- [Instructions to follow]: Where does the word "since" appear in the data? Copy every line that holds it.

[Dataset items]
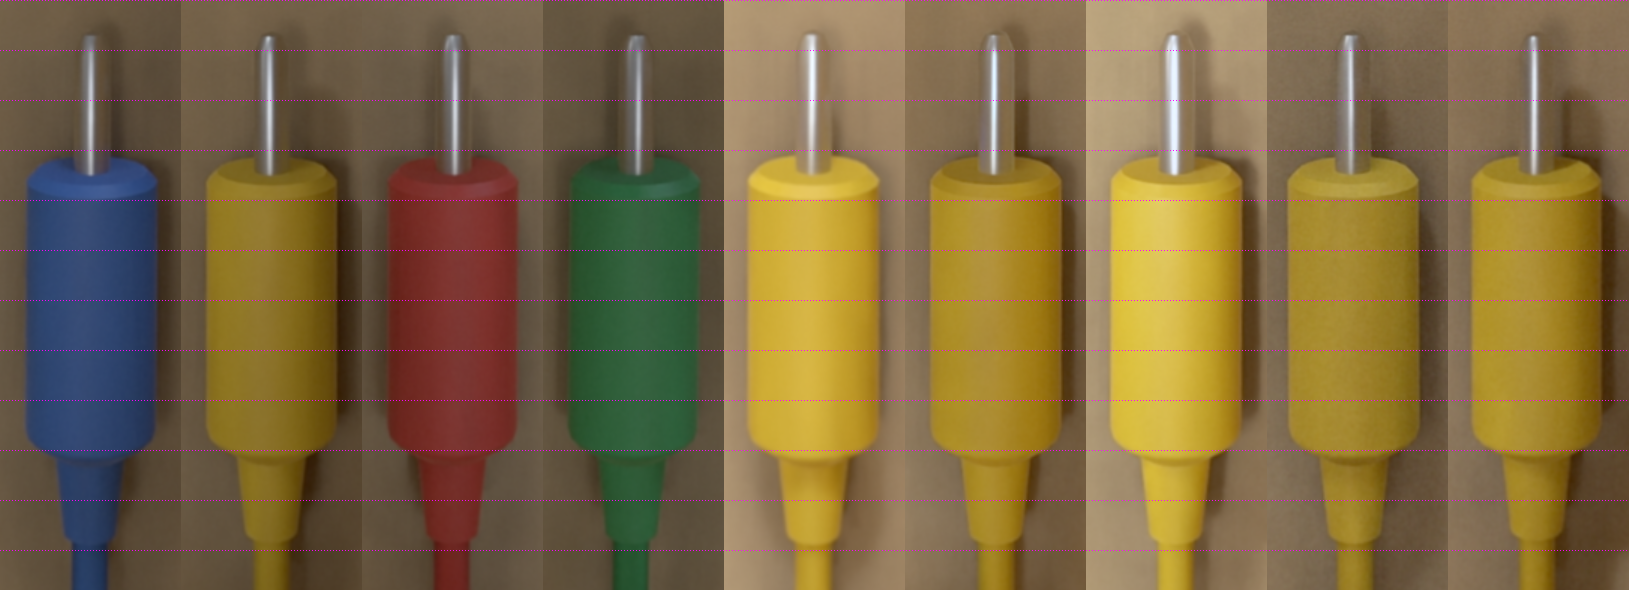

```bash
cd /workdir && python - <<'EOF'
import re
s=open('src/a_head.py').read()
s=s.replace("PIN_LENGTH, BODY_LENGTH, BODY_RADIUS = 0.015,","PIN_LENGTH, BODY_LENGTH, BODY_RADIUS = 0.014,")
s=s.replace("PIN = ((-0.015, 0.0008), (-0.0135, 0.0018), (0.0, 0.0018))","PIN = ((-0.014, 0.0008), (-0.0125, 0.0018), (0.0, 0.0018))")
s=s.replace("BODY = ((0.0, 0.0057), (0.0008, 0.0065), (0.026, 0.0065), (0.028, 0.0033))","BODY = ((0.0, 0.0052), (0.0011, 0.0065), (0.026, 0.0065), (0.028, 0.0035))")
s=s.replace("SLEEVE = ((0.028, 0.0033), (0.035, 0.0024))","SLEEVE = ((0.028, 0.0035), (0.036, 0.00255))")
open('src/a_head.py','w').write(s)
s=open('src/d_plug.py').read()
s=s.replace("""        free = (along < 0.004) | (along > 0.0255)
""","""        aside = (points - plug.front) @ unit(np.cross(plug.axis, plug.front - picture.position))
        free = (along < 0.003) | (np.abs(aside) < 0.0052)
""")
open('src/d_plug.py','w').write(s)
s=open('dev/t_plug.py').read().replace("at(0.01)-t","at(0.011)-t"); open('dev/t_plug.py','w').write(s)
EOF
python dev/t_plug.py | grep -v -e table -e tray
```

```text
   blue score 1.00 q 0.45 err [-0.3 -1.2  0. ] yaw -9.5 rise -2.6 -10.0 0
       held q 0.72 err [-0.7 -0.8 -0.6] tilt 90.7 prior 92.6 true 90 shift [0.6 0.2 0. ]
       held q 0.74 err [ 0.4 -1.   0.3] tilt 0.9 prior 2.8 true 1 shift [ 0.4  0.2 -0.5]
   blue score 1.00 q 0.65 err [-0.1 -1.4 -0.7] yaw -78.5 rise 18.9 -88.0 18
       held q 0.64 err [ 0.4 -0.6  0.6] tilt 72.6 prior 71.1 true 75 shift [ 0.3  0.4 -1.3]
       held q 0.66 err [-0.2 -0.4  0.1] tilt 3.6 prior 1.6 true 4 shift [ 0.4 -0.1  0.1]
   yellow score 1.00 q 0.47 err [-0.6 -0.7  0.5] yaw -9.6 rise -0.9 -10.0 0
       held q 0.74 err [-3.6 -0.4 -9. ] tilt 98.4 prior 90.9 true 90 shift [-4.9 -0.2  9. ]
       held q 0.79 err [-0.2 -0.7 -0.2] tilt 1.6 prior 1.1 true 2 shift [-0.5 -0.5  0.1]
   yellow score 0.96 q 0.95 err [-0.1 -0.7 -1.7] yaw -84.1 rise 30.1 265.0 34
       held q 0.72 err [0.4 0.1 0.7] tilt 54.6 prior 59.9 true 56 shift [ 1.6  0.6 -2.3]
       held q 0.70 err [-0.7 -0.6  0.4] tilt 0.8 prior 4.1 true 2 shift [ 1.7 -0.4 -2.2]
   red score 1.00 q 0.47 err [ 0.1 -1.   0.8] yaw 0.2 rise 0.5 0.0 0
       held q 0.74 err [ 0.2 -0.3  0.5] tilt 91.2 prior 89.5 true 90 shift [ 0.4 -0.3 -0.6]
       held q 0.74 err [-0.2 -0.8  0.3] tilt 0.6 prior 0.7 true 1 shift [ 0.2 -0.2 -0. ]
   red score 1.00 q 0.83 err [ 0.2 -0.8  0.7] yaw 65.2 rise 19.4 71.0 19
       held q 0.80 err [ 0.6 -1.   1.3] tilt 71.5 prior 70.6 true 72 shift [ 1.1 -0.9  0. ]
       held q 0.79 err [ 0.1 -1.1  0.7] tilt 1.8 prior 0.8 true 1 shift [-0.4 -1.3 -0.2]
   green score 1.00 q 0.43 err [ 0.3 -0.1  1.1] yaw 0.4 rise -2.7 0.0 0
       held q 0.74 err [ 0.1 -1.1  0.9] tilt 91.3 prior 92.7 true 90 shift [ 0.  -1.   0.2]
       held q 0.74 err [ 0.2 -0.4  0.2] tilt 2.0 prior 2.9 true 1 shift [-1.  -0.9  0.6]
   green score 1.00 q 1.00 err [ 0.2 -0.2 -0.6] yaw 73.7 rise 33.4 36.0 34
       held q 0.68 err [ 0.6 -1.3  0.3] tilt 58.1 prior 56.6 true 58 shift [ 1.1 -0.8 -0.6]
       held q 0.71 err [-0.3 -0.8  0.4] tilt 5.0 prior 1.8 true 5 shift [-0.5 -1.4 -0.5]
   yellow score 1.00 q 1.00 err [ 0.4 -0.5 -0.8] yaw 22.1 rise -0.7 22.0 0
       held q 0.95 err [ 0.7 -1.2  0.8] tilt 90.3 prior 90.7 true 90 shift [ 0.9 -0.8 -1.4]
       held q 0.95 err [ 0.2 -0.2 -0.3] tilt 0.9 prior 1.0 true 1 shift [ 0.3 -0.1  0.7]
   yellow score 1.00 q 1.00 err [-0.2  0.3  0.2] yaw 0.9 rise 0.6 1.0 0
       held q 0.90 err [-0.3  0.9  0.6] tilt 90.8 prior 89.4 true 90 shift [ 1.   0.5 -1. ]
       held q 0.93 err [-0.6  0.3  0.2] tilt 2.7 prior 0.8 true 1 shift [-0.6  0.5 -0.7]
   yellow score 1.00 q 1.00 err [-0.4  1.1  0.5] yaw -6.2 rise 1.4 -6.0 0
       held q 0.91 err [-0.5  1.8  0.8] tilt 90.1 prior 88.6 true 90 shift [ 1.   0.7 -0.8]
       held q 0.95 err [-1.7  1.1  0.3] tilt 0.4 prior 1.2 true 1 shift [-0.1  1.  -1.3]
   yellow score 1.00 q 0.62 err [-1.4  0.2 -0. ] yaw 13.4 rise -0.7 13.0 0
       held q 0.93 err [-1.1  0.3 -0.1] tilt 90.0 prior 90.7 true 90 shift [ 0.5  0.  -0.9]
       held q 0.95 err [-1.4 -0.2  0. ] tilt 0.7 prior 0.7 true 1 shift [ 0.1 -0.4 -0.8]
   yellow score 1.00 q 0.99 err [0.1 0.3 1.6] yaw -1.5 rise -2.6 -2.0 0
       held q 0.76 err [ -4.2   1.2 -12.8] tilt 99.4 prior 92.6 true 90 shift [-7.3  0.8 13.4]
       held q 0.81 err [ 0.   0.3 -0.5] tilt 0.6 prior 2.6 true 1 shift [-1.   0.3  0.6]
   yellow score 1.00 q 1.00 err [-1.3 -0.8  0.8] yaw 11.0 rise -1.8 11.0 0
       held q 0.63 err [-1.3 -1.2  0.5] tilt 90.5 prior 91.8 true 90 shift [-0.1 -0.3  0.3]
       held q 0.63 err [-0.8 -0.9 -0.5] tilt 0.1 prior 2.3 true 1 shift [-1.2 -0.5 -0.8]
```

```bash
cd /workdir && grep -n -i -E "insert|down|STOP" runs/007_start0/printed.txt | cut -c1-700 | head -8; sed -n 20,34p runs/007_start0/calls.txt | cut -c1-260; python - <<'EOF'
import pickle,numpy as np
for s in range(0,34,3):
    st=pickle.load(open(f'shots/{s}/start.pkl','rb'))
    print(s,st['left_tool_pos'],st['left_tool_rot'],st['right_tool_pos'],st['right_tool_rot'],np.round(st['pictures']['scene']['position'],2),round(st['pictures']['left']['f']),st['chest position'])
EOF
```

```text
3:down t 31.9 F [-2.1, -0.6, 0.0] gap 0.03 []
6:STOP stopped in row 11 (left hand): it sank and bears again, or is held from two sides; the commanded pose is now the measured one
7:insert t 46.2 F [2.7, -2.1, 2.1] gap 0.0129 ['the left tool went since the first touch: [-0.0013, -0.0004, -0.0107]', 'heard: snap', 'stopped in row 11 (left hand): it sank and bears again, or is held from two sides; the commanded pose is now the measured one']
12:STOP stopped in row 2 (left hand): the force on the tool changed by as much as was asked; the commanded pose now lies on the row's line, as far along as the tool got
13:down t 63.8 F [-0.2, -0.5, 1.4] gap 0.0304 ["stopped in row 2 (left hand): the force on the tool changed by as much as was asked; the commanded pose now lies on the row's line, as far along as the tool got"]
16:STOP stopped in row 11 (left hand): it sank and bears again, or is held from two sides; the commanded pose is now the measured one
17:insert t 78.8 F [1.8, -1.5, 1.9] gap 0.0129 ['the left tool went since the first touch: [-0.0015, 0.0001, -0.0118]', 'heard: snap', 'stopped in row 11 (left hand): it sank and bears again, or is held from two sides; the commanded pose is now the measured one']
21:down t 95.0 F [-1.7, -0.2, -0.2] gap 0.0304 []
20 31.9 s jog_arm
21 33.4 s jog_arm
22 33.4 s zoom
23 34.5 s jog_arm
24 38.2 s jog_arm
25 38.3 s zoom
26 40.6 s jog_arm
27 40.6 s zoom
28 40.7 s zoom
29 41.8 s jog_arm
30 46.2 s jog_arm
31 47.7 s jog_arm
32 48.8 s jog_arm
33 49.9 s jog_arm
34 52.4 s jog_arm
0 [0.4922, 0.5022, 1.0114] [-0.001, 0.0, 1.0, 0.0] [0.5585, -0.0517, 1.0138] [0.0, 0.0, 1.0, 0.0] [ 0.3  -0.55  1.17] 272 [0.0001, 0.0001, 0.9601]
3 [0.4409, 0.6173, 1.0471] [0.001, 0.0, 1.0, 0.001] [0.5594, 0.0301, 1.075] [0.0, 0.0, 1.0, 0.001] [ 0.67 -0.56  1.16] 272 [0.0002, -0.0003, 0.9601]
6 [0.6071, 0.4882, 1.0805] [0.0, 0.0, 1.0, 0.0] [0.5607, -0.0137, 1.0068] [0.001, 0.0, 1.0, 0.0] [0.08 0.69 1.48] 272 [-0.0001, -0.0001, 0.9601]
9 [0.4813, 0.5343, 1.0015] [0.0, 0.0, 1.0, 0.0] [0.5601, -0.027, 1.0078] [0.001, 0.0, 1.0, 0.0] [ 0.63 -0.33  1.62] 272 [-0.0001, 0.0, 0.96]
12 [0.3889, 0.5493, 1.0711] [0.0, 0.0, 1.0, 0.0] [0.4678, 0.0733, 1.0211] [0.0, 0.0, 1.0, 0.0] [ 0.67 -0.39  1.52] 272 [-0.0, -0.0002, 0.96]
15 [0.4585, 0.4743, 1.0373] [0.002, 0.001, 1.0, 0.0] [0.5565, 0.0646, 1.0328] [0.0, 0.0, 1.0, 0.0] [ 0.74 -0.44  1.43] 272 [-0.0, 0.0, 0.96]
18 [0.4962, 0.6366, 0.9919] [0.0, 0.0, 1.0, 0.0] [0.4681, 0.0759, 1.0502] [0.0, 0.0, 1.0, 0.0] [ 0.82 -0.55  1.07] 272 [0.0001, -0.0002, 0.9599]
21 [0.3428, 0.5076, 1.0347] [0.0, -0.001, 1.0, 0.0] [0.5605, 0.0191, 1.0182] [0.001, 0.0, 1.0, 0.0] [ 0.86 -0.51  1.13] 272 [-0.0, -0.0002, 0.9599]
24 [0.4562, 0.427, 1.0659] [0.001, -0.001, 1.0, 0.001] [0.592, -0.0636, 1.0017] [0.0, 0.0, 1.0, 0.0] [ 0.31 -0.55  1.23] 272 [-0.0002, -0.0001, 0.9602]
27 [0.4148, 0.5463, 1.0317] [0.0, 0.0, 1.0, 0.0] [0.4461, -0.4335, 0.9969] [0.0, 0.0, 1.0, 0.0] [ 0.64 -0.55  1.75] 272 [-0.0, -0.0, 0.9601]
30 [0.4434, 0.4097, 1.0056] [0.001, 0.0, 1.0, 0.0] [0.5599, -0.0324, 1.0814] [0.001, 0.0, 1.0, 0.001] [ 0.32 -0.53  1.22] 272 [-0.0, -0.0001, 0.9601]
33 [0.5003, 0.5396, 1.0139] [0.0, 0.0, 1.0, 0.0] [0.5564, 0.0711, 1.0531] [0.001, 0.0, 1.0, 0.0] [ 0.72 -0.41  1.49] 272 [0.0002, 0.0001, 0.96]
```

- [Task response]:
7:insert t 46.2 F [2.7, -2.1, 2.1] gap 0.0129 ['the left tool went since the first touch: [-0.0013, -0.0004, -0.0107]', 'heard: snap', 'stopped in row 11 (left hand): it sank and bears again, or is held from two sides; the commanded pose is now the measured one']
17:insert t 78.8 F [1.8, -1.5, 1.9] gap 0.0129 ['the left tool went since the first touch: [-0.0015, 0.0001, -0.0118]', 'heard: snap', 'stopped in row 11 (left hand): it sank and bears again, or is held from two sides; the commanded pose is now the measured one']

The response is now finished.